絶対に不可能といわれてきたリンゴの無農薬栽培を成し遂げ、ニュートンよりライト兄弟より偉大な発見をした男の感動ノンフィクション。長年の極貧生活と孤立を乗り越えて辿り着いた答えとは?

幻冬舎より引用)

 

感想

中古本屋で購入して読みました。

不可能とされていた、現代品種のリンゴでの無農薬・無肥料栽培に挑んだ、青森県の木村秋則さんの記録です。

無農薬・無肥料と言えば福岡正信さんの「自然農法」ですが、木村さんはその農法から着想を得て、リンゴでやってみようとしたのです

 

本文中で説明されていますが、かつてのリンゴって今の物よりも小さくて甘くなかったようですね。
そんなリンゴをアメリカで品種改良して、甘くて大きな実を付けるようになったのです。
ただデメリットとして病害虫に弱くなり、肥料と農薬を与えないとまともに育てられなくなったようですが。

自然農法や有機農法と言うとちょっとスピリチュアルな方面に寄りすぎることもありますが、木村さん自体は色々な手法を試していた研究熱心な方だったようですね。

  • 無農薬ではなくまず減農薬を試してみて、収率は下がったが利益率は悪くなかった。
  • イネでの実験では荒い耕起で根張りを良くして収率を増やしてみた
  • 雑草の芽を傷つけて大きくさせない、「早期除草」で手間を減らしてみた
  • 化学農薬ではなく自然農薬(?)で良いものを探してみる。

他の作物で有機農法を試したら成功しても、リンゴではずっと成功しませんでした。
そのリンゴ栽培への苦闘こそがこの本のメインです。

 

結局はリンゴ園の環境を山林の状態・自然な状態に近づけることで病害虫の蔓延を防ぐことが出来たのですが、でもこれって福岡さんの自然農法の一つだったのでは?
木村さんも福岡さんの本は読んだはずなのに、自殺寸前まで試さなかったのは何故だろう?とちょっと疑問に思う。

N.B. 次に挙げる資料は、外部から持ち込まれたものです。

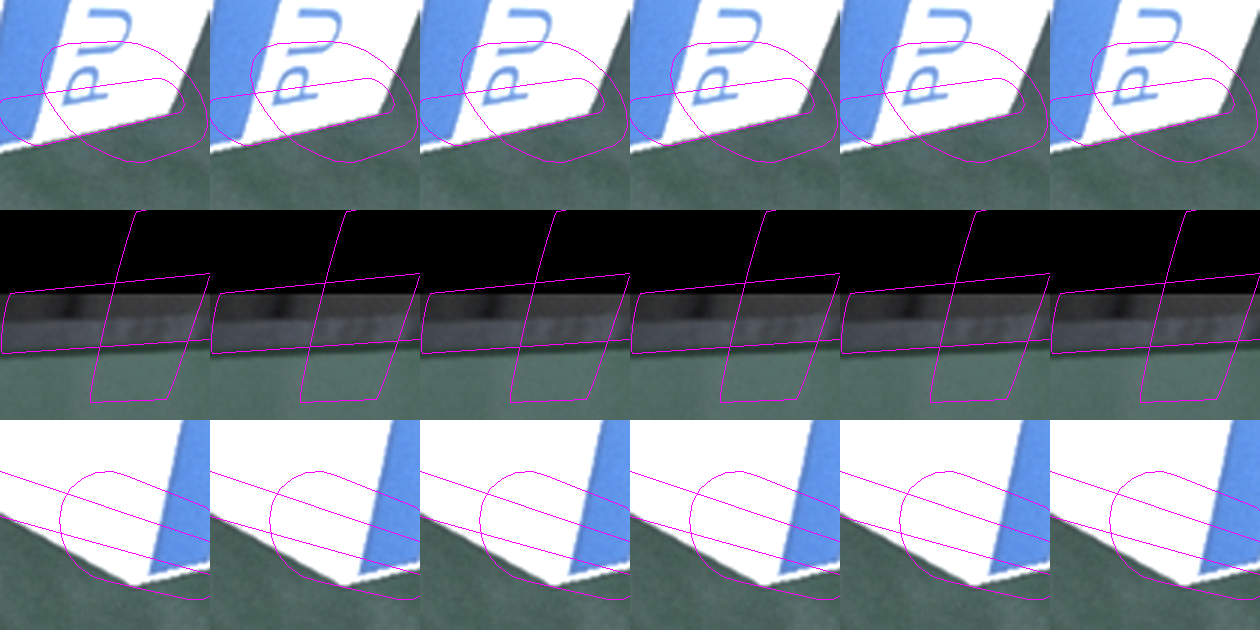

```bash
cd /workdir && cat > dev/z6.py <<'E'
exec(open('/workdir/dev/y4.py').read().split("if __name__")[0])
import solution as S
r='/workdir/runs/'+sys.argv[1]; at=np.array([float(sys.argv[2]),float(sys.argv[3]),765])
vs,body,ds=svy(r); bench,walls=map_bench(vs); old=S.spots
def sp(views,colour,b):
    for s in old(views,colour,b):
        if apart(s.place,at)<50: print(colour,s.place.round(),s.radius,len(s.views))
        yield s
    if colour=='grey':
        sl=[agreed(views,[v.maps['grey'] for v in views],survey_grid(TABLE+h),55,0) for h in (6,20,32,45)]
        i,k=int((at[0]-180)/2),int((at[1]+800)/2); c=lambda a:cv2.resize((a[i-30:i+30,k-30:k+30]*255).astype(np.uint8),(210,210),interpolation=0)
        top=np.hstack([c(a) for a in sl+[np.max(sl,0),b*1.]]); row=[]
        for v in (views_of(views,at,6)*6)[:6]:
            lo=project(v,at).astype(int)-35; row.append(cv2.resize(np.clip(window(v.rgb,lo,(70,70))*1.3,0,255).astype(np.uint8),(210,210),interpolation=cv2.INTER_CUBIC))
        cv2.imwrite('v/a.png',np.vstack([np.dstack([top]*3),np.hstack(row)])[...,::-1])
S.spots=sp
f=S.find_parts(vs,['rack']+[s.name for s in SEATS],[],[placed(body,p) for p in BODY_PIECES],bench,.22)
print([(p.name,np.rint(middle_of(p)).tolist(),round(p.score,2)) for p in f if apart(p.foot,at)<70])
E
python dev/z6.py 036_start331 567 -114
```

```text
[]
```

でもやっぱり木村さんは工夫の人ですから、自然農法だけで改良を終えたわけではなく、例えば以下のような省労力・高品質作物生産の手法を作られたのは、凄いと思います。

  • 秋に一度草刈りを行い、リンゴの色付きを良くする
  • リンゴの木にリンゴ発酵液を入れたバケツをぶら下げて害虫のトラップにし、除虫手間を少なくする
  • 根の張り方と葉脈に合わせた剪定を行う

「無農薬栽培果樹園と農薬散布栽培果樹園が隣接している時、害虫は無農薬栽培果樹園に逃げ込んでくる」
という事例もあったようです。

農家

農薬を撒かないと地域に病害虫が増える!
他人の迷惑を考えないのか!

有機農法されている方が周りの農家の人からこんなことを言われることもあるようですが、病気はまだしも害虫は周辺に害を及ぼしたりはしないのではないか?
農薬を撒かず、野生種や雑草を生やして超粗放管理とする「犠牲区画」を設けてみるってのはどうなんでしょうか?
自分が知らないだけかもしれませんが、こういう農法もあるのだろうか?

 

 

本の全体的な感想としては、ちょっと物語性に寄りすぎかなと思いました。
もちろんそのおかげで楽しく一気に読破出来たのですが、個人的にはもうちょい農業寄りでも良かったかな。
まあ農業に全く興味無い人にも読んでもらうのがこの本のコンセプトであるならば、物語を強調するのは商業的には何の間違いでもなかったでしょう。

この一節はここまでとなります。